Now, this is going to be a post in which I share what I have learned over the span of a year or so, whether it be from youtube, from other blogs, from books etc etc. So, I am making a compiled list of all the knowledge gifted to me.
Just kidding, it’s going to be a collection of bad advice and sarcasm, because, have you met me? It’s what this whole blog is about, so stay tuned to some of the advice that I have picked up.
write every day – and if you don’t have time to write every day, are you even a writer? Let me take that gold medal cookie your bought yourself away from you, you unholy being..
write like no one is going to read it- then who in the fuck is going to read it later? the dust bunnies in your multiple drawers where you will keep your work hidden, never to see the light of day? I suggest you move to a different hobby
write what you know- and don’t ever even try to do some research and never grow as a person, writer or storyteller. You are who you are, stick to it!
Quantity produces quality. If you only write a few things, you are doomed. – but focus solely on quantity, the more the marrier!
Give your readers as much information as possible as soon as possible – because everyone loves an infodump and has the will to read the next 300 pages if they know everything that has happened in the first 20 pages.
Consistency is the last refuge of the unimaginative- the opposite of write every day… write once in every blue moon, and see what happens… and try not to active your bipolar disorder between these two pieces of advice…
Don’t make your opening scene too dark.- so never write any horror or thriller or anything of the sort, just rainbows and sunshine, and love triangles.
A novel needs a prologue. – and tell the whole history of it in those 2 pages
“Said” is boring.
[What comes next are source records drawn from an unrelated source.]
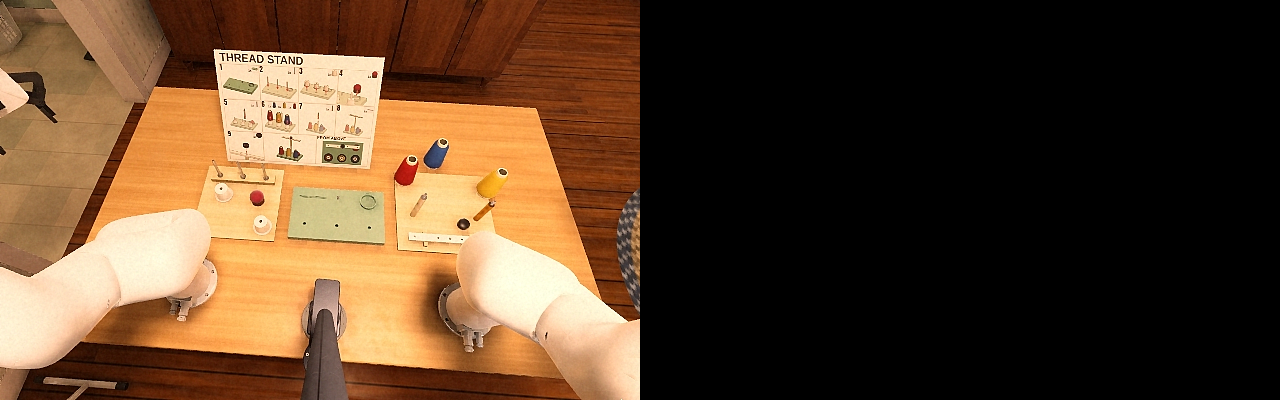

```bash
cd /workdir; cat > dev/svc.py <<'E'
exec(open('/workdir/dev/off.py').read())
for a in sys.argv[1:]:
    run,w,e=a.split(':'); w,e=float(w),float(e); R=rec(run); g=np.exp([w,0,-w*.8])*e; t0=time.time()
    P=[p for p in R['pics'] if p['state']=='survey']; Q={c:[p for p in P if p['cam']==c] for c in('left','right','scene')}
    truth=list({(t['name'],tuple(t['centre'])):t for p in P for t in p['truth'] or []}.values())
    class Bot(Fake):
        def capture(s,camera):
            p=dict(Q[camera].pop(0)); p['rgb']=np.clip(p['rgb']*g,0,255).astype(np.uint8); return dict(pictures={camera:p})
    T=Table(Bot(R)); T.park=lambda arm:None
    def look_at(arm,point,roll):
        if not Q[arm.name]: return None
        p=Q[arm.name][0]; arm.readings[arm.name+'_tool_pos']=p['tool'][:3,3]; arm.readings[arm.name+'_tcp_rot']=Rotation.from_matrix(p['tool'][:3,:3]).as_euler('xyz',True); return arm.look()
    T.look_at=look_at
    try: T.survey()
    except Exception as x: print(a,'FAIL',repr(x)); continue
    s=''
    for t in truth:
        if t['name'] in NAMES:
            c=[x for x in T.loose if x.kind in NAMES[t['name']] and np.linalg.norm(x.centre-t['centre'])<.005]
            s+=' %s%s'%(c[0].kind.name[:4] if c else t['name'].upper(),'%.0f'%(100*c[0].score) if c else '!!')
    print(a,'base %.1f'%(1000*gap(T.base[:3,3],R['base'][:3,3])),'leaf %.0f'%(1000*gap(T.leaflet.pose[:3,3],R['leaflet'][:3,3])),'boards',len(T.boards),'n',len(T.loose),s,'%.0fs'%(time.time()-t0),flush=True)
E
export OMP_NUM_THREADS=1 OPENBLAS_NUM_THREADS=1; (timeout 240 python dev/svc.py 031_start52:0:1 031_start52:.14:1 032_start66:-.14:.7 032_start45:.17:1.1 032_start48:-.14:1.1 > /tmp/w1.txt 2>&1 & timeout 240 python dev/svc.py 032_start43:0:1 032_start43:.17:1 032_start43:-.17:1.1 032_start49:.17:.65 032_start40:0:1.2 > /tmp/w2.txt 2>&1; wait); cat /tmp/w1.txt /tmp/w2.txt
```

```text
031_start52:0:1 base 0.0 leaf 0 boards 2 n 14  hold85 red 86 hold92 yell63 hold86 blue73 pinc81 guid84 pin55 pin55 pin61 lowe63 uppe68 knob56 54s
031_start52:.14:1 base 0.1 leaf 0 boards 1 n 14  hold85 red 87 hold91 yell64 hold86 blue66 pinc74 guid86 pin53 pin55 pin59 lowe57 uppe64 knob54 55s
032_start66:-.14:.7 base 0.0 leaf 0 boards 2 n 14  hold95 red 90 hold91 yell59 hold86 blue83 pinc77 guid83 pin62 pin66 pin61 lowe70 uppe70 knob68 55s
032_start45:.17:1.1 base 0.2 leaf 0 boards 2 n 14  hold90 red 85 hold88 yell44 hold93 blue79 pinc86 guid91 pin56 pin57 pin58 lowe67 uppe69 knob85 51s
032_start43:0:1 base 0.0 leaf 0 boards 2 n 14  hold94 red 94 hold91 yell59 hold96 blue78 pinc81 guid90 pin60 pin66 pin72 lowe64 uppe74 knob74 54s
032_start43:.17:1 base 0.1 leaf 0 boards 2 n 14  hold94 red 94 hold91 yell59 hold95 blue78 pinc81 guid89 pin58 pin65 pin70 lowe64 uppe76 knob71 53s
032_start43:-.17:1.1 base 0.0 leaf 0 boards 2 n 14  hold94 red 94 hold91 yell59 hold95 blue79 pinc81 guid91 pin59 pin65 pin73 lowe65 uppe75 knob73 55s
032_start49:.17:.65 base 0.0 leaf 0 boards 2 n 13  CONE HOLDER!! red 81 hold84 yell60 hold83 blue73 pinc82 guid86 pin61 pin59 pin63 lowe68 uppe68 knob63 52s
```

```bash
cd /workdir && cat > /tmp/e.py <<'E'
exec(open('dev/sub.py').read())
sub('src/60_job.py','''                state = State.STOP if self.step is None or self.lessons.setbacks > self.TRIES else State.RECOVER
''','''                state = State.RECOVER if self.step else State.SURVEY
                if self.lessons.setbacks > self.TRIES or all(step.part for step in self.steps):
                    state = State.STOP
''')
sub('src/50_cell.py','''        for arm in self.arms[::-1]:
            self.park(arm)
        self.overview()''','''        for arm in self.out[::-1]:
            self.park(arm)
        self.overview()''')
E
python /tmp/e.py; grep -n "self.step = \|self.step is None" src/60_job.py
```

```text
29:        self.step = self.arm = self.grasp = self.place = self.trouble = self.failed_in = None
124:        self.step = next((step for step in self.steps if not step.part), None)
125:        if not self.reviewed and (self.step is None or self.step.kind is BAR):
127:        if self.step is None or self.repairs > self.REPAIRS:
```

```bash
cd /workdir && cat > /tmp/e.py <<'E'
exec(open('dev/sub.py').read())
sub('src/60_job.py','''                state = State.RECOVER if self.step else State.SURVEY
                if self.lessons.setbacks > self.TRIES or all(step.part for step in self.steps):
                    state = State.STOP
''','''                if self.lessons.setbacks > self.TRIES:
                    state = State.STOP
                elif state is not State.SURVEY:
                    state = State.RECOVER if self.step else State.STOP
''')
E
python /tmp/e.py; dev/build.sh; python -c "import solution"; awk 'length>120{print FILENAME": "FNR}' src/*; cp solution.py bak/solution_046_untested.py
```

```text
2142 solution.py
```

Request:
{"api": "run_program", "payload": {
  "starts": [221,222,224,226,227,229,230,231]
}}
Use more energetic tags like “exclaimed”,”growled”, and “ejaculated.”- this is not the porn industry, calm yourself.
Never use sentence fragments: all characters must speak (and think) in perfect English.- everyone in the entire world speaks perfect English, and so should your characters, after all, they are the epitome of perfection (and not just in your head!)
Never read other writers while you’re working on a novel, or you’ll write like them.- ughhh, I wish.
Kill your darlings- and spend countless sleepless nights figuring how to do so, or mourning their fictional deaths, I hear thats a treat as well.
“The first draft of everything is shit” – while this one might be true, there certainly are people out there who can manage perfection from the first try, and those 3 of you that can, lucky bastards, get out of here, this is not for you
It’s doubtful that anyone with an Internet connection at his workplace is writing good fiction. – search “renting cave for very cheap” on the internet and decide to move there after your last use of the world wide web and start taking your writing career seriously damn it!
Don’t take anyone’s writing advice too seriously.
Abuse character names
Listen to your editor- because they are the smartest and wisest in all the land
Longer is better, more to read is always great! – it’s not like people’s attention spans are becoming shorter and shorter by each day, why not bore them some more?
avoid cliches like the plague- this one is used so much that it’s becoming a cliche of its own… What if some characters use cliches in their dialogue? Are you just supposed to rewrite that even though it fits perfectly? Should you not show the cliche that is the cliche and therefore make a complete circle? Shold you not inception it?